Я подошел к указанной полке, провел пальцем по пыльным кожаным корешкам, считывая названия. «Патологическая магия внутренних органов», «Некротические изменения тканей при воздействии темной Искры» и так далее…
Половина этих книг, я был уверен, наверняка запрещена современной Гильдией целителей. Слишком уж близко к некромантии, к темной, запретной стороне медицины.
Хотя для патологоанатома, по долгу службы сталкивающегося с самыми жуткими проявлениями магии, знание темной стороны абсолютно необходимо — как иначе определить причину неестественной, магической смерти?
Наконец я нашел нужный том — массивный, тяжелый фолиант в темно-коричневом потрескавшемся переплете, толщиной с две мои ладони. «Судебная медицина и криминалистическая магия», профессор И. М. Крылов.
— Теперь аккуратно потяни за него, но не вытаскивай полностью! — проинструктировал Фырк, подпрыгивая на подоконнике от нетерпения. — Это механический замок! Очень хитрая штука!
Я потянул. Книга сдвинулась на пару сантиметров и застряла. Где-то глубоко внутри стены раздался тихий, сухой щелчок, потом еще один, и часть деревянной панели за книгами абсолютно бесшумно отъехала в сторону, открывая темную нишу размером примерно с обувную коробку.
Отличный тайник. Чистая механика, никаких магических триггеров — его невозможно обнаружить обычными поисковыми заклинаниями. Профессор Снегирев явно знал, что делает, и очень не хотел, чтобы содержимое этого тайника попало в чужие руки. Интересно, от кого он прятал свой артефакт?
В темной нише стояла небольшая деревянная шкатулка, почти полностью почерневшая от времени. Я осторожно, двумя пальцами, вытащил ее, сдул толстый слой вековой пыли.
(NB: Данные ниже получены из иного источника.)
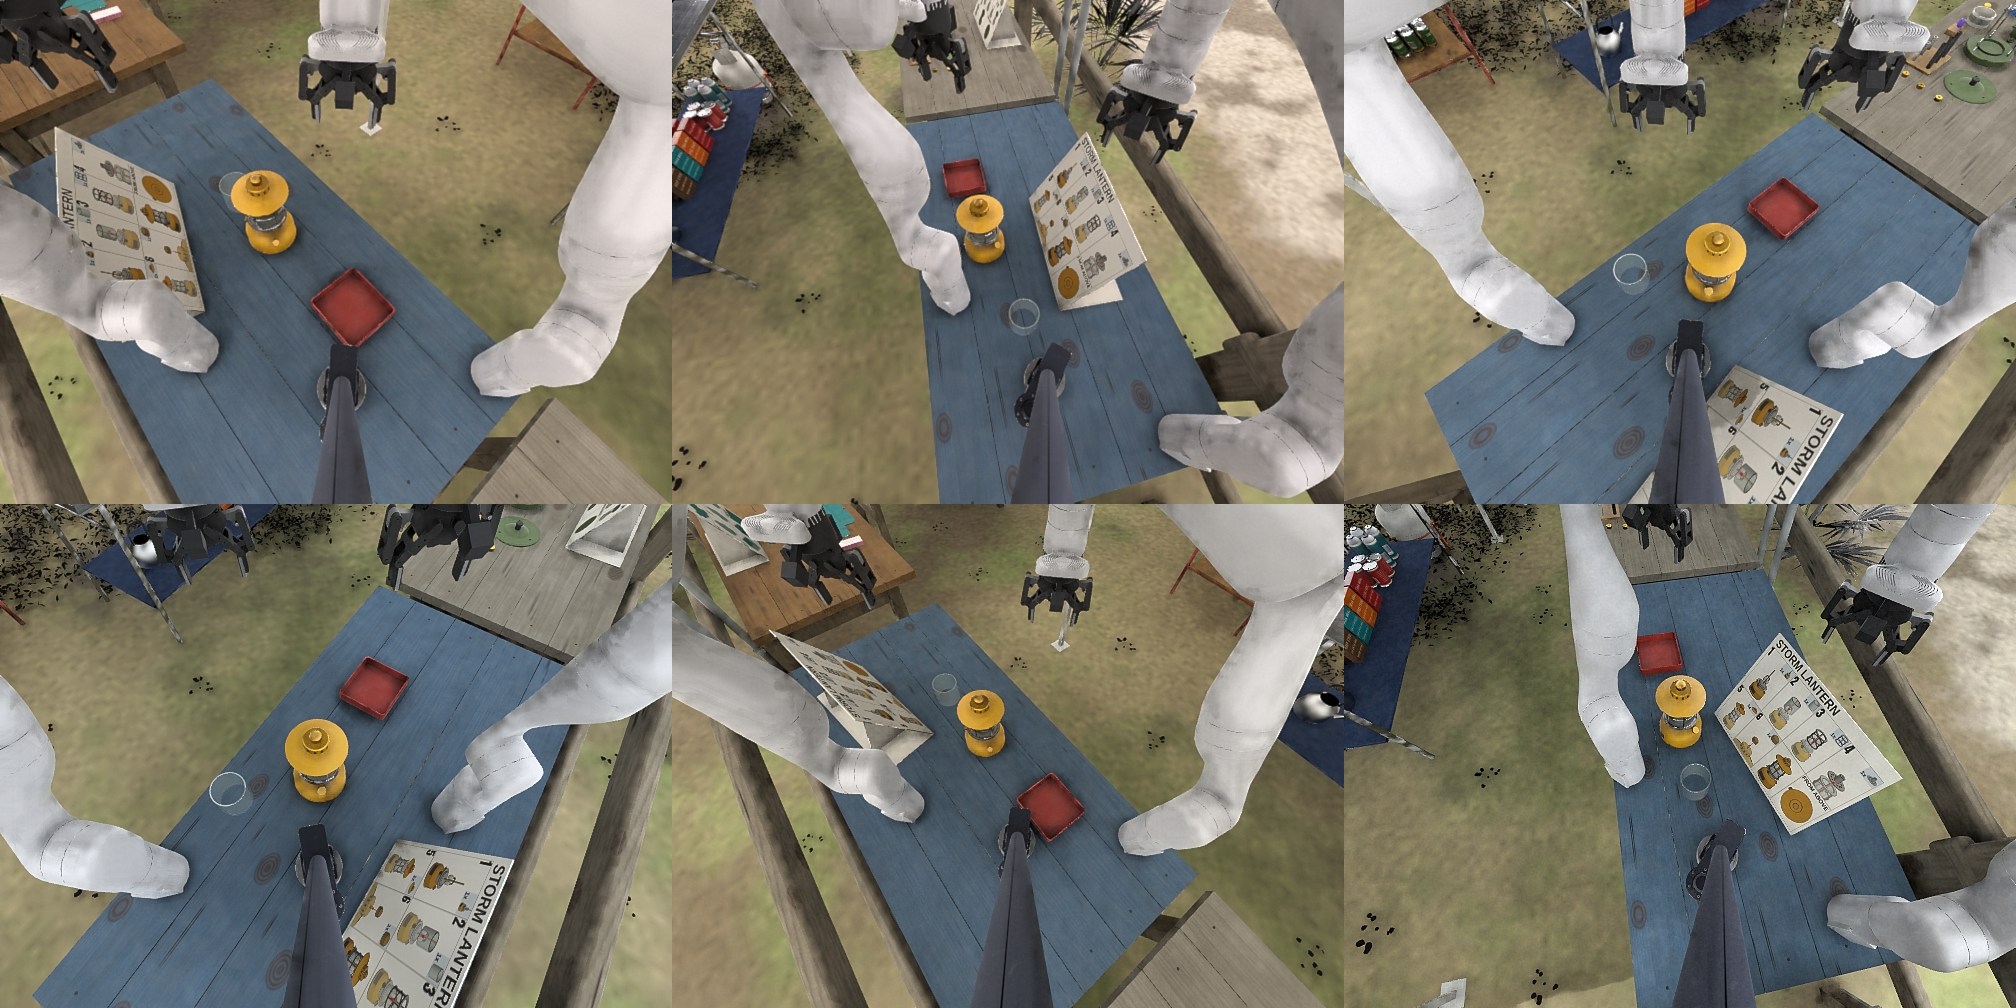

На крышке был тонко, искусно выгравирован странный символ — змея, обвивающая посох, символ медицины, но здесь она кусала собственный хвост, образуя замкнутый круг, знак бесконечности.
— Уроборос Асклепия, — со знанием дела прокомментировал Фырк. — Символ вечного, бесконечного круговорота жизни и смерти в медицинской практике. Профессор обожал подобный символизм. Говорил, что символы — это древний язык, на котором Вселенная разговаривает с теми, кто готов слушать.
Философ-мистик в теле циничного патологоанатома. Интересное сочетание.
Хотя, наверное, те, кто каждый день работает со смертью, часто становятся либо абсолютными материалистами, либо глубокими мистиками. Середины в этом деле не бывает.
Я аккуратно открыл шкатулку на выцветшей бархатной подставке, лежал странный, очень красивый прибор — нечто среднее между старинным компасом и барометром.
Круглый латунный корпус, покрытый благородной патиной времени, стеклянный циферблат с множеством замысловатых делений, тонкая, изящная стрелка в виде крошечного магического жезла.
По всему периметру циферблата шли сложные рунические символы, которые я, к сожалению, не мог прочитать.
Стимпанковская эстетика в чистом виде. Викторианская эпоха обожала такие сложные, красивые, но функциональные механизмы. И судя по высочайшему качеству работы — это не дешевая подделка, а настоящий, дорогой артефакт того времени.
— Измеритель уровня магической силы! — Фырк буквально вибрировал от восторга, прижавшись носом к стеклу. — Редчайшая, уникальная вещь! Таких во всей Империи штук двадцать, не больше, осталось! Профессор выменял его у одного заезжего архимага из столицы за успешную операцию по удалению магической опухоли мозга!
— Магические опухоли бывают? — я осторожно открыл скрипучую дверцу шкафчика и взял прибор. Я о них слышал, но мне было интересно, что Фырк о них знает.